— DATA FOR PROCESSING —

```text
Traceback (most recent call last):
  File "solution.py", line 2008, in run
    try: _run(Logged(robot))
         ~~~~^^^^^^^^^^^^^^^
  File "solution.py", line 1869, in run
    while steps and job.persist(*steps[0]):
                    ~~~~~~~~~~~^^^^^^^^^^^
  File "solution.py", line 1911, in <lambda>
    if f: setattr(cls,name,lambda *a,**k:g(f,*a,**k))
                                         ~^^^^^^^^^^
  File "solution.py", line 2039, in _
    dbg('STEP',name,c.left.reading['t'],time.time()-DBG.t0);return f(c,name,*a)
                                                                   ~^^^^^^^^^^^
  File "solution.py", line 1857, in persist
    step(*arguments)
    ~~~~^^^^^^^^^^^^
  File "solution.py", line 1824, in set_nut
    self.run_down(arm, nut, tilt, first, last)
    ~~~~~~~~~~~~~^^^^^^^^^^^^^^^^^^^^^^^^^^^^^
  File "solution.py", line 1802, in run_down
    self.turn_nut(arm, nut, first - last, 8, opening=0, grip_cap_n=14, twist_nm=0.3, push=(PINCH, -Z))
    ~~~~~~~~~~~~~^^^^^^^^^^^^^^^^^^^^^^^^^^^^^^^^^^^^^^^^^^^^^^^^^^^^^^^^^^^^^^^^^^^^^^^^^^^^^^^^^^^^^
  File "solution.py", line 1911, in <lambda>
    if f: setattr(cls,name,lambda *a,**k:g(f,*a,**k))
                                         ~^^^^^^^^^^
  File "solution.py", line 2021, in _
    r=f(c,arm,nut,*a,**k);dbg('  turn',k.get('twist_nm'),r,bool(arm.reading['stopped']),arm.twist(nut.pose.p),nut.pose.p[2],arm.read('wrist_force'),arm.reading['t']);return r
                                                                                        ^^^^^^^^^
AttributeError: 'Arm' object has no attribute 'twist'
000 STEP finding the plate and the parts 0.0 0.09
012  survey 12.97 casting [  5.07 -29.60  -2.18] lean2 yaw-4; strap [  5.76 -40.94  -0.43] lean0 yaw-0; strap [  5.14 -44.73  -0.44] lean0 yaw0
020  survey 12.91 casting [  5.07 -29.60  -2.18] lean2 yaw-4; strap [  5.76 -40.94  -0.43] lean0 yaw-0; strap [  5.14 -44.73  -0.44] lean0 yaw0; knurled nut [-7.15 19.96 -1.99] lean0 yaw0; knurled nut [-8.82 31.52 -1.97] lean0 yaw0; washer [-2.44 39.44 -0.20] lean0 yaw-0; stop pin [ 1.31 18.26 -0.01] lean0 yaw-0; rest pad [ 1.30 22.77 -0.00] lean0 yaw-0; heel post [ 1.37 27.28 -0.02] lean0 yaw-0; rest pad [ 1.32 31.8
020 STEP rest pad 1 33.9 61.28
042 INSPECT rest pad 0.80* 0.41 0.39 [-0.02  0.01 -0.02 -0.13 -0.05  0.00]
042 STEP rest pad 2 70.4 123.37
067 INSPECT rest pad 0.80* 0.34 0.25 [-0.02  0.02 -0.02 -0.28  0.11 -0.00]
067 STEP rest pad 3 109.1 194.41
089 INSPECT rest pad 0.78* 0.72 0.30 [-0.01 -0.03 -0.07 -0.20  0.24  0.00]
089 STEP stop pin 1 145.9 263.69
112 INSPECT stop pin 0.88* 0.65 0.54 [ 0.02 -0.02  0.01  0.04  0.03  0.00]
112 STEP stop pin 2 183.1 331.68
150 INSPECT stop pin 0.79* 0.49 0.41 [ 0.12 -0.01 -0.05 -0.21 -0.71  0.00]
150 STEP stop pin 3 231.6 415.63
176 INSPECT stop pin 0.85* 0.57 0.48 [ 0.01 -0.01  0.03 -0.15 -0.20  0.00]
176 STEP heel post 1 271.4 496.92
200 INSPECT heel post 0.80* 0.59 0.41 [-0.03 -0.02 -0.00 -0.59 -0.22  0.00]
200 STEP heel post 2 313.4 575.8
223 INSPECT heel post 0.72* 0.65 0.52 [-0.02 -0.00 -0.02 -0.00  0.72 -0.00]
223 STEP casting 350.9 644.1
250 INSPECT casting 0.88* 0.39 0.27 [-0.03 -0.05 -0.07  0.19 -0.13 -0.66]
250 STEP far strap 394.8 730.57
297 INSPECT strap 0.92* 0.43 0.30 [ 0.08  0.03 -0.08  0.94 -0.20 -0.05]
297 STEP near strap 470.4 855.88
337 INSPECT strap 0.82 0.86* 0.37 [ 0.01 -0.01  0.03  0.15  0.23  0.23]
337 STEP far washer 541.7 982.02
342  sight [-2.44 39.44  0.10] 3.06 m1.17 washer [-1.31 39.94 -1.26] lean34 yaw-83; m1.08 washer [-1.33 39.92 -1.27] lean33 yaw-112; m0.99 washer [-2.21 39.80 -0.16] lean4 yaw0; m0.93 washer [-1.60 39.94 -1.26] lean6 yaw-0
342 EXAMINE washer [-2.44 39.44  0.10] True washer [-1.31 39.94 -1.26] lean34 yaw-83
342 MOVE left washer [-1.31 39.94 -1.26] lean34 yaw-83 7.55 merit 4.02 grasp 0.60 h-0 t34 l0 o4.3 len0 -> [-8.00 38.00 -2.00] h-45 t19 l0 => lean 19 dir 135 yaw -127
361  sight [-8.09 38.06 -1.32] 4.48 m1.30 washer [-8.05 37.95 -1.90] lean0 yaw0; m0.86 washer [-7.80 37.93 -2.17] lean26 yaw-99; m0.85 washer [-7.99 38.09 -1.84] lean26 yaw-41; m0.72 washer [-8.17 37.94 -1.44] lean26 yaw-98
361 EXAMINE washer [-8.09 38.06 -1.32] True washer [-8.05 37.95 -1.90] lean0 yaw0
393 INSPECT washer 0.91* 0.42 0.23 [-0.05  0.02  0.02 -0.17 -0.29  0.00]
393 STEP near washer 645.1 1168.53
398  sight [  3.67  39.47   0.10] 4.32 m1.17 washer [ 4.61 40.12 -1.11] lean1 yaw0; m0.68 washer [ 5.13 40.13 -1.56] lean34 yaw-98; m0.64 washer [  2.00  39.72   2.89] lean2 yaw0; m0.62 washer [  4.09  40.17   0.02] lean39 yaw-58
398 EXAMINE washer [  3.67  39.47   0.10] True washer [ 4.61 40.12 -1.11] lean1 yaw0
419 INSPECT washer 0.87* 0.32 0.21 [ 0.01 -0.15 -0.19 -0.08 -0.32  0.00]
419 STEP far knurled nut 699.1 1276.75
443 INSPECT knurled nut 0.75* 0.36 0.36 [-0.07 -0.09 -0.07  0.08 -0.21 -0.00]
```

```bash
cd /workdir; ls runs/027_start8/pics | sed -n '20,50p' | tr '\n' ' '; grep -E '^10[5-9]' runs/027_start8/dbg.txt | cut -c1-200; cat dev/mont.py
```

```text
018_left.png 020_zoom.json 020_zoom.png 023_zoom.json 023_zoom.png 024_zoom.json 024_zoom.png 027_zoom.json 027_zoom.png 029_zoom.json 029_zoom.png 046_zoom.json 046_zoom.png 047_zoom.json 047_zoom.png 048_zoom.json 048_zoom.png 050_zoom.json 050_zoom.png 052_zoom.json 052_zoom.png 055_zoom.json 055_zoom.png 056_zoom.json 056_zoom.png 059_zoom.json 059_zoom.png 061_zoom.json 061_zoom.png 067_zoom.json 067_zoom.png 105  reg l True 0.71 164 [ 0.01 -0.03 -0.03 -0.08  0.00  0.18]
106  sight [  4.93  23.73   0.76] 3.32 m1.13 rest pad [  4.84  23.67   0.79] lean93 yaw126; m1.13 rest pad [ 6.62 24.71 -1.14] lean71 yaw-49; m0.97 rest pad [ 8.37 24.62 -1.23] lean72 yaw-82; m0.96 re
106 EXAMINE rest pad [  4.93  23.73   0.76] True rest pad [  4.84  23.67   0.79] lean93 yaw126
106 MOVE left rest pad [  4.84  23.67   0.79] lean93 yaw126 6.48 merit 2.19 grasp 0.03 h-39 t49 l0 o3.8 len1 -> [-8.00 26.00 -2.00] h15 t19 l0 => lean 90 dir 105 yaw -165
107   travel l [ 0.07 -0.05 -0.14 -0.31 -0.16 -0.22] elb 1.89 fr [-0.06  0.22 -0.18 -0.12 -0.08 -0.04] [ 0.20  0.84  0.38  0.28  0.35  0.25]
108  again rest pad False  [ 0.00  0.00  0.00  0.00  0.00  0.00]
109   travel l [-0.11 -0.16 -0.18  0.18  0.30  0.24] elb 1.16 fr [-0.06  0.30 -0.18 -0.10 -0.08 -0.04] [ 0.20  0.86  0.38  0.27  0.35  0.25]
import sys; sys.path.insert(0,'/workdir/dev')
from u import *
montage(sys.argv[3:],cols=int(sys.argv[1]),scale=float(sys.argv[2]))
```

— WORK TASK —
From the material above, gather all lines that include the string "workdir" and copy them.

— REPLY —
cd /workdir; ls runs/027_start8/pics | sed -n '20,50p' | tr '\n' ' '; grep -E '^10[5-9]' runs/027_start8/dbg.txt | cut -c1-200; cat dev/mont.py
import sys; sys.path.insert(0,'/workdir/dev')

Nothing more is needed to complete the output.